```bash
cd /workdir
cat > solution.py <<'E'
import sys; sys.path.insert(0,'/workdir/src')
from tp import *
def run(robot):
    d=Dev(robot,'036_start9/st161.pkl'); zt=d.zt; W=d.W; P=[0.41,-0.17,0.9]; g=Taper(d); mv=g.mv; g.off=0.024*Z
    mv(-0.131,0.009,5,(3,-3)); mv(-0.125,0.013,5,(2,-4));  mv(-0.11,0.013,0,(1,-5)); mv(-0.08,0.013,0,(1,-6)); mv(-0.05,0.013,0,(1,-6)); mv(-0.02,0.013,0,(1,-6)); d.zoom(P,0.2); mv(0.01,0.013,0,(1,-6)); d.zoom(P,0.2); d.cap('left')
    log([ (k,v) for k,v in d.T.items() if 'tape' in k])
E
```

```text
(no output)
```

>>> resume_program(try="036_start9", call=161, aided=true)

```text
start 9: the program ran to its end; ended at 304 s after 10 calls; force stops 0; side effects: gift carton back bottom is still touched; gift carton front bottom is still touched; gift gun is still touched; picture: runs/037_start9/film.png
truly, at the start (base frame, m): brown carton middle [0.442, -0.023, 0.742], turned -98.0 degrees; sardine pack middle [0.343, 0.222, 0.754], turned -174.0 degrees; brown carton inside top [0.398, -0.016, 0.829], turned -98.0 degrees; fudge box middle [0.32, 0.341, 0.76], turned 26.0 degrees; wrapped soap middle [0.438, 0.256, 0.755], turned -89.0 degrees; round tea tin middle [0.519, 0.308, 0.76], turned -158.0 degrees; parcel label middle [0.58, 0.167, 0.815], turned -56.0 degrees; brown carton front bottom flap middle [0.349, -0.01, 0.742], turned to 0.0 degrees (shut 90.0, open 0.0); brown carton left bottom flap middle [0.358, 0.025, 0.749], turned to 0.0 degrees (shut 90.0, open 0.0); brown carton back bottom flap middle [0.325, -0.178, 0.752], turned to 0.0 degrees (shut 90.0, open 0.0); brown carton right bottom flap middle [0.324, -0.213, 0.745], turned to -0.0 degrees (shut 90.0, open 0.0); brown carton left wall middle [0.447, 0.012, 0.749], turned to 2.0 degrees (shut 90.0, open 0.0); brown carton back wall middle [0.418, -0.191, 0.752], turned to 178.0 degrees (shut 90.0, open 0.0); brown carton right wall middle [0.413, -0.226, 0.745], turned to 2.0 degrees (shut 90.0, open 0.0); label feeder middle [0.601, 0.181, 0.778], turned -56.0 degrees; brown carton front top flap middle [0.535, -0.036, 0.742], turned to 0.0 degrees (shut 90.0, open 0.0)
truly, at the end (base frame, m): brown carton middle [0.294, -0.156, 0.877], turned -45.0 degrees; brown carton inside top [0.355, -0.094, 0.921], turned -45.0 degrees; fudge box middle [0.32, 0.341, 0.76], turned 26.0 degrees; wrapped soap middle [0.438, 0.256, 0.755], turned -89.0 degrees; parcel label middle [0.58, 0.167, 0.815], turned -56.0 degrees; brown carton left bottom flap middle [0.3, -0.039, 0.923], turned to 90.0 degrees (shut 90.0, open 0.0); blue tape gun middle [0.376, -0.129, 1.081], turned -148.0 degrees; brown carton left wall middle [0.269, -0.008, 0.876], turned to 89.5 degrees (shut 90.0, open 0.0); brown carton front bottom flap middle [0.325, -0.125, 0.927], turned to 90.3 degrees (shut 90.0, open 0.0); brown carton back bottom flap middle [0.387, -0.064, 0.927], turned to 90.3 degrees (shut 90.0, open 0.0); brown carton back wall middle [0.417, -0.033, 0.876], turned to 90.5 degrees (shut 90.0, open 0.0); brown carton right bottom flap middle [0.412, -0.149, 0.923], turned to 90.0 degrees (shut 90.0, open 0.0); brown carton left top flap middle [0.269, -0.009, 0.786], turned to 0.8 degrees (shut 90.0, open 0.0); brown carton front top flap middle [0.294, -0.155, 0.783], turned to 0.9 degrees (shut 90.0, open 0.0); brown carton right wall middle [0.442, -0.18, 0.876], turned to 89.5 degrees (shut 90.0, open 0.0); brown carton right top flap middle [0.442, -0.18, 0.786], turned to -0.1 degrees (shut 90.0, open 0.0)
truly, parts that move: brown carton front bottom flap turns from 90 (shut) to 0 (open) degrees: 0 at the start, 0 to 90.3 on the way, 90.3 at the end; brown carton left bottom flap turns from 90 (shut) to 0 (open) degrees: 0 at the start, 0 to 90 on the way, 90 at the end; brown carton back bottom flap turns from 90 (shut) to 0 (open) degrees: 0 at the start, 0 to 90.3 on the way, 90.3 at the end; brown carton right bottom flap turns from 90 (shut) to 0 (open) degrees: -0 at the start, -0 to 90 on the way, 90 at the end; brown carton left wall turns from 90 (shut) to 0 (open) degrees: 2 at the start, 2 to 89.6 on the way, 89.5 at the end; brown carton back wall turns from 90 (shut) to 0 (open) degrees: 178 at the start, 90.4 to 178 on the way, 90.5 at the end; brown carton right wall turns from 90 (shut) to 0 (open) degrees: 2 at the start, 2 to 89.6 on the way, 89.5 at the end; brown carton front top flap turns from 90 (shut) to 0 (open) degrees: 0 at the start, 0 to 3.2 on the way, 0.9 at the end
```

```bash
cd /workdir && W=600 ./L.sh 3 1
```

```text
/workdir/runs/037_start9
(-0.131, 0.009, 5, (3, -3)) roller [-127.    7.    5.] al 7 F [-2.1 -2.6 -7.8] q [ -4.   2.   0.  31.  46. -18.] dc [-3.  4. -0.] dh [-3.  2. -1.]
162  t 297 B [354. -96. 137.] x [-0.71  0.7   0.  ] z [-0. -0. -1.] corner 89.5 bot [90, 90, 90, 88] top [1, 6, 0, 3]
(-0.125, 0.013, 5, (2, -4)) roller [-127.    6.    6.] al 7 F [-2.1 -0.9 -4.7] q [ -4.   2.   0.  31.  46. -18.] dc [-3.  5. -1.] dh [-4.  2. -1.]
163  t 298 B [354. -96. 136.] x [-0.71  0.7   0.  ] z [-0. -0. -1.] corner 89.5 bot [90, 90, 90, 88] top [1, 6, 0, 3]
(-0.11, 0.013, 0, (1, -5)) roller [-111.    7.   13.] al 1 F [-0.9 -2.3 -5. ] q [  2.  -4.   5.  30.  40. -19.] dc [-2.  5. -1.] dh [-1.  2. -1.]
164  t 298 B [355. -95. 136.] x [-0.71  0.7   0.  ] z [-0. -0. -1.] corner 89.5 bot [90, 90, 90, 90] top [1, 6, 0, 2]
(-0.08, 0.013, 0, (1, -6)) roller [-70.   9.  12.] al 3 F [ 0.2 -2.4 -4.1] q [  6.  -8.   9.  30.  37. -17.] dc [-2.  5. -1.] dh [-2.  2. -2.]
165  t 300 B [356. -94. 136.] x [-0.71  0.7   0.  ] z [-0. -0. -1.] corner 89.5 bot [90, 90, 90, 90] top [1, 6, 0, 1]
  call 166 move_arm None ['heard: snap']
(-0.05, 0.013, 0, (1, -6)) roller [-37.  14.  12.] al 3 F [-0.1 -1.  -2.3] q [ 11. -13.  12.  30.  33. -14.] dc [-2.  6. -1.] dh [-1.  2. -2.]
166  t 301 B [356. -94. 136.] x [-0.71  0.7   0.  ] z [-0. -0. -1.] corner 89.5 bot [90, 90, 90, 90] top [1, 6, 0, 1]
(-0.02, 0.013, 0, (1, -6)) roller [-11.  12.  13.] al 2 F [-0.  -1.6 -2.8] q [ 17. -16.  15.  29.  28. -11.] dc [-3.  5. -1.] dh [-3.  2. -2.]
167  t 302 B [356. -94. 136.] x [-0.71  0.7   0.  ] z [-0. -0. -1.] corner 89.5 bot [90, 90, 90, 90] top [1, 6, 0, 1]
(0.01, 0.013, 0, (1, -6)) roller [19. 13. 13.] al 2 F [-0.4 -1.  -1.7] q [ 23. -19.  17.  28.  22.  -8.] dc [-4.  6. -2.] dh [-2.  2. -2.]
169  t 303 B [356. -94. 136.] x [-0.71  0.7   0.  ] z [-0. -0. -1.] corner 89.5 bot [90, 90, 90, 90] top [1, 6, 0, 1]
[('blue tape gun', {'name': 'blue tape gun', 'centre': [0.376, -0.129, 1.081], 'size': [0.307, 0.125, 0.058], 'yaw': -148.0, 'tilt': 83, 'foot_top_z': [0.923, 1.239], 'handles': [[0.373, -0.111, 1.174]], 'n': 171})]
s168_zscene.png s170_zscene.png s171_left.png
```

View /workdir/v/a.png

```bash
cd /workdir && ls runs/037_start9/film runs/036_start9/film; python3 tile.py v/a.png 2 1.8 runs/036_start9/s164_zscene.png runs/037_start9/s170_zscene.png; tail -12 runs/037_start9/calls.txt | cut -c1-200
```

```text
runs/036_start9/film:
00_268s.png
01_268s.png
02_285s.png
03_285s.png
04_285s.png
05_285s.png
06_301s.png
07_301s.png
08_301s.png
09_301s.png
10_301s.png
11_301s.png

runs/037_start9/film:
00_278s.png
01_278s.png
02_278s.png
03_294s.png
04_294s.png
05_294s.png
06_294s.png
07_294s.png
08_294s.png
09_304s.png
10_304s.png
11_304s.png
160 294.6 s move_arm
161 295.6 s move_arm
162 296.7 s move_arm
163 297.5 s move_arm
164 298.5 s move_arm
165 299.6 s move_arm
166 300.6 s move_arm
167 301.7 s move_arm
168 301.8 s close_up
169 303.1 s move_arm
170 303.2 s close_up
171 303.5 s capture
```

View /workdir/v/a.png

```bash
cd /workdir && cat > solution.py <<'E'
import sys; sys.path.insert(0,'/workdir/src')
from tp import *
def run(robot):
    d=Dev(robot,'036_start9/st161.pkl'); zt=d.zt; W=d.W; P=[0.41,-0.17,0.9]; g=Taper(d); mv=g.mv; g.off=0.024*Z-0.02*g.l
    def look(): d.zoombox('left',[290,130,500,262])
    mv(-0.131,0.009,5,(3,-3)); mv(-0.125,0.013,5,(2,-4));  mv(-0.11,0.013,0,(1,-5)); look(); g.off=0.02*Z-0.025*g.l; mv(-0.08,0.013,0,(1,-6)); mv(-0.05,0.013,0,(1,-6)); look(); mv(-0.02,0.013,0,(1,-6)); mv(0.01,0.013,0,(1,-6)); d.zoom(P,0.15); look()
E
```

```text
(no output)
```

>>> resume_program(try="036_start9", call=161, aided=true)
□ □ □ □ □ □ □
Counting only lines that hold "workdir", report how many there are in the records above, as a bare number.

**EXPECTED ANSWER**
9